Today, that looked like walking all the way into the chapel, scanning the room, and sitting by a friend I haven't spoken with in weeks (due to me not making it all the way into the chapel). I gave her a hug, she gave me one back, and we sat in comfortable silence. Today, answering only to God looked like not feeling guilty for having forgotten someone's birthday and not over-stressing in an attempt to make up for that. It looked like avoiding someone I usually make myself talk to and talking to someone I usually avoid. I think I talked to three total people today. And that was enough. It was perfect. It was what God wanted.

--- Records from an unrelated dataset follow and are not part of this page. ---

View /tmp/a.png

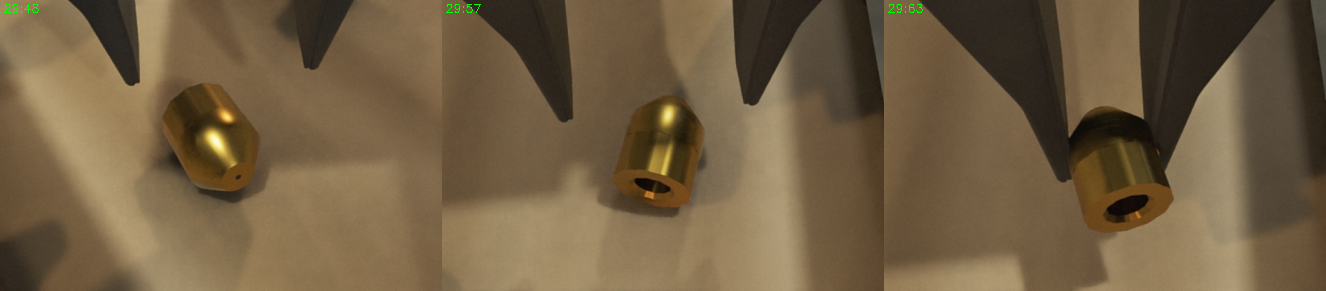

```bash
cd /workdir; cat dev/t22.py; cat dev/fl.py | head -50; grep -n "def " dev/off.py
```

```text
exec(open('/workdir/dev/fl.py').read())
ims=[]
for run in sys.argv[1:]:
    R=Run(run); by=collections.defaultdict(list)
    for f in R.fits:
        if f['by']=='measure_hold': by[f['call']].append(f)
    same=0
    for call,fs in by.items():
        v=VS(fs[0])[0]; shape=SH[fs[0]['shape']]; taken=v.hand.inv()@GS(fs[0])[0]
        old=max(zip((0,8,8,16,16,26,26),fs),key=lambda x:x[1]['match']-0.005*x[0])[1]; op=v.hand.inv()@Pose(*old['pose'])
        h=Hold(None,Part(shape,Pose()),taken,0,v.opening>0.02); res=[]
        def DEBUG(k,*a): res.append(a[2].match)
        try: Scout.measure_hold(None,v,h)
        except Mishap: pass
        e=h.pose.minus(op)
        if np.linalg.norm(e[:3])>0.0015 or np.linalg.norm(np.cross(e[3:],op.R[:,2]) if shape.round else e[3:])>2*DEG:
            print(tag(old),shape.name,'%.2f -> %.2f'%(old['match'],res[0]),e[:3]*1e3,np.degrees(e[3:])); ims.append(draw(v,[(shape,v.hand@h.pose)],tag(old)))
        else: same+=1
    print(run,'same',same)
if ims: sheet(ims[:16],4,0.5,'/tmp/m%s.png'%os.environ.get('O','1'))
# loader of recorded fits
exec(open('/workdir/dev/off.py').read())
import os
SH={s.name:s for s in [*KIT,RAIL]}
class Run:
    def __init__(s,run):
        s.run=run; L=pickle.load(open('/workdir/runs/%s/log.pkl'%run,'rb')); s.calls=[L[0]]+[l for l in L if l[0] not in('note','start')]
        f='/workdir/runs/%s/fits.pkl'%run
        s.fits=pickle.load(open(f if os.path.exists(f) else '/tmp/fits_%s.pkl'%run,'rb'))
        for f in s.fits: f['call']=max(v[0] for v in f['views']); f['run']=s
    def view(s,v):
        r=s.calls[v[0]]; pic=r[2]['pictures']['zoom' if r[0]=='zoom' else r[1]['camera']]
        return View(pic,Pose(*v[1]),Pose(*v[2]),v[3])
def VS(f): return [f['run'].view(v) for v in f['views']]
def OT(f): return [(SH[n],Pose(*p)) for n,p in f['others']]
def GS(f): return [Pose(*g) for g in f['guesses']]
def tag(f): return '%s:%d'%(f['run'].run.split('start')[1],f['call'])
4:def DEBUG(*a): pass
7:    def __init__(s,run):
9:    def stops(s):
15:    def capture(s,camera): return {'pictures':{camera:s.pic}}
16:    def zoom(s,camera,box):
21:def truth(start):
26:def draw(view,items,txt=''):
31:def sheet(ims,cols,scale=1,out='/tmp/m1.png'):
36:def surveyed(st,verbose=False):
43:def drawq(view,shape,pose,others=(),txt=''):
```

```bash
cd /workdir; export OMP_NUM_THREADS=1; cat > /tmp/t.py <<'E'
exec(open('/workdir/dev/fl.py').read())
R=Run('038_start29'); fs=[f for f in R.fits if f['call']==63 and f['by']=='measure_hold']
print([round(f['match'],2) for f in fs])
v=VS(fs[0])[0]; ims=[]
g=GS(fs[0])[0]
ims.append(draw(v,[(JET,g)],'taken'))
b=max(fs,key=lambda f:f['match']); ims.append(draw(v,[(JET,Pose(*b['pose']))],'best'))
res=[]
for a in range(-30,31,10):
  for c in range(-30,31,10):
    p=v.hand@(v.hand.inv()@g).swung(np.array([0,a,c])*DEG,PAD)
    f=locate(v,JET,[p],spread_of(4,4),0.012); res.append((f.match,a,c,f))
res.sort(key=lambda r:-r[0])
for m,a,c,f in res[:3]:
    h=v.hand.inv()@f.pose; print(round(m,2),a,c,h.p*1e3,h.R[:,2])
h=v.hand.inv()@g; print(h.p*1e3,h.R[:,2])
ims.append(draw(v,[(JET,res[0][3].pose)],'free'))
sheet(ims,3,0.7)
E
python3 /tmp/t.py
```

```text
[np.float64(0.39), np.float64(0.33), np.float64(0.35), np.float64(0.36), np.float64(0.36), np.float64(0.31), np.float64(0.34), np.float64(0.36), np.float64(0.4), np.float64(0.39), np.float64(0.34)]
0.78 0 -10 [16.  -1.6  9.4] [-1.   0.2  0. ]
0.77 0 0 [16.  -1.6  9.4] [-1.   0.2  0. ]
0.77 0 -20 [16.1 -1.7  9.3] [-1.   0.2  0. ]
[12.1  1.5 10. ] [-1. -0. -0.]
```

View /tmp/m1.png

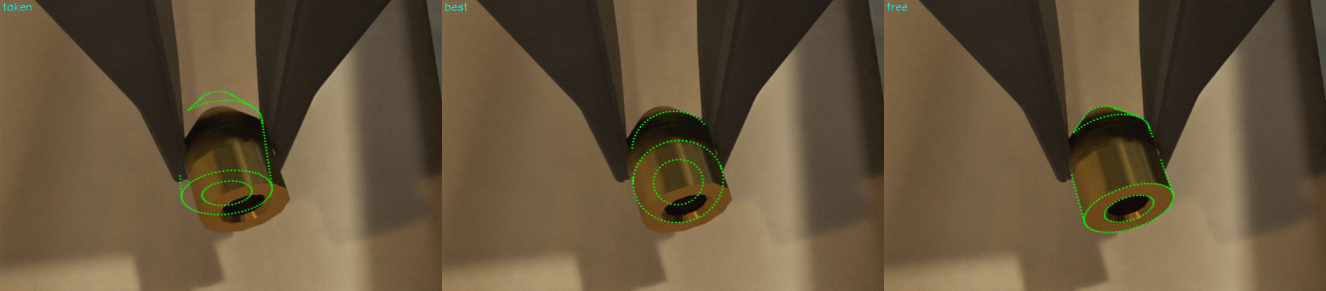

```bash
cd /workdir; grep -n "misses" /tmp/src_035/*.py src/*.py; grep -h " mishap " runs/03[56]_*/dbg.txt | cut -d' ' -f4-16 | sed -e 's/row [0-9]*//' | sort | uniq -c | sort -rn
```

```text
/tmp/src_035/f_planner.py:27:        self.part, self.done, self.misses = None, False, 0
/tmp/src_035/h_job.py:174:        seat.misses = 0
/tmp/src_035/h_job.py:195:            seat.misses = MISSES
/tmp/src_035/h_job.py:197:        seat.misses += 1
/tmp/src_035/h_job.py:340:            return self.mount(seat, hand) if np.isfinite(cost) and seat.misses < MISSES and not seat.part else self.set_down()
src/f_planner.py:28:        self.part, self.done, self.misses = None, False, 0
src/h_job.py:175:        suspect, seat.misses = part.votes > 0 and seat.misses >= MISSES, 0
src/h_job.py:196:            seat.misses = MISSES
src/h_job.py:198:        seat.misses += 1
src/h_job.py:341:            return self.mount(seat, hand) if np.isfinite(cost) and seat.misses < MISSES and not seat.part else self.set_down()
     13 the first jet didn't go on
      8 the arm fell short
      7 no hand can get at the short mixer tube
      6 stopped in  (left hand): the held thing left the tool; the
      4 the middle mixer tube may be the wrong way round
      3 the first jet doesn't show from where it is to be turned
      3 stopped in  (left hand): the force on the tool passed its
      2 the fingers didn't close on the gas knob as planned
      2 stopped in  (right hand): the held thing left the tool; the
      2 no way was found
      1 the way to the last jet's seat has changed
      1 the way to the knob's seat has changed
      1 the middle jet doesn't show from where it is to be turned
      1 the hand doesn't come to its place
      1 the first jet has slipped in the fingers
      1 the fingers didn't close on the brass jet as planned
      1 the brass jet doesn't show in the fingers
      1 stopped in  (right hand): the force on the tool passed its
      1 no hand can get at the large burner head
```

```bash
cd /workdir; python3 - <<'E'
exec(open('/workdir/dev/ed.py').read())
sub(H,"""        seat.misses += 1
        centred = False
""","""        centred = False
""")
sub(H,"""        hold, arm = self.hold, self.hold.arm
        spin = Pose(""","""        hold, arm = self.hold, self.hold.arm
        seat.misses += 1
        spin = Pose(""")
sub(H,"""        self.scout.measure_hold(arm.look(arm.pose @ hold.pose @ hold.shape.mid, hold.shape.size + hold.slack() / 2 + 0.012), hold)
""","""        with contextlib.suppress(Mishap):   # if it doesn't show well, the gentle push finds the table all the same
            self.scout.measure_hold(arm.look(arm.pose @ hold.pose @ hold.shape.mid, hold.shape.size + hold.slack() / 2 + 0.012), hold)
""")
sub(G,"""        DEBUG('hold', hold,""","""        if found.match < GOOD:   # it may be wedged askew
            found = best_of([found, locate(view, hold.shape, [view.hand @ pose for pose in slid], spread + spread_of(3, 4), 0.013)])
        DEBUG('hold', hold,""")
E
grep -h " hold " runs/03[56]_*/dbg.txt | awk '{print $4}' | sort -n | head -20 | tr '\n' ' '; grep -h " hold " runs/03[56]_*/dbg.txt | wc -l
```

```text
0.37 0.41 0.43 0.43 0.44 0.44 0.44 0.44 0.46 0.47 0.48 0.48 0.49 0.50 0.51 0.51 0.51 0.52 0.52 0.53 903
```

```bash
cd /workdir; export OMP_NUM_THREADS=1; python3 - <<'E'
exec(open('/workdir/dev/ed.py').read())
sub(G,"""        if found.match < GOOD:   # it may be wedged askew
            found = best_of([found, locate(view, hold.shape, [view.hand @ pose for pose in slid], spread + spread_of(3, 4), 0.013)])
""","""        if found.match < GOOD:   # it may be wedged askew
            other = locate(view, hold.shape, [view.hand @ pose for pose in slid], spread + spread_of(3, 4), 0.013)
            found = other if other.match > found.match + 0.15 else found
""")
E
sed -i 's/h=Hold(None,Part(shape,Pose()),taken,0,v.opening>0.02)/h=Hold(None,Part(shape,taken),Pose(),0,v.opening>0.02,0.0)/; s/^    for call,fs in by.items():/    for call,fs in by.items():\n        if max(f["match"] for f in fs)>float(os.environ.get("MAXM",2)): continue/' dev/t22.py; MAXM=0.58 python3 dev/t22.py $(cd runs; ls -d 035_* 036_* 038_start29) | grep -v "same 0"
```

...It's been a week and a half. This past Sunday I was not as successful at answering only to God and I came home feeling discouraged and confused and unhappy. After telling my dad my concerns and questions he spoke a profound statement. He said, "Esther, you don't need to be constantly looking for someone to help (fix, serve, rescue, befriend, support). You just need to be listening and when God speaks, you act."  

Friends, there are a million times ten problems in this world. There are hurts, anger, drama, questions, choices, mistakes and who even knows what else?! There are a trillion times three things to worry about, wonder about, attempt to solve. But just because there's a lot to be done doesn't mean it's your job to do. 

Your job is to listen to God. You answer to Him. Not me, not your extended family member, not your emotionally toxic friend, your boss, or a frustrating coworker. You answer to God and only God.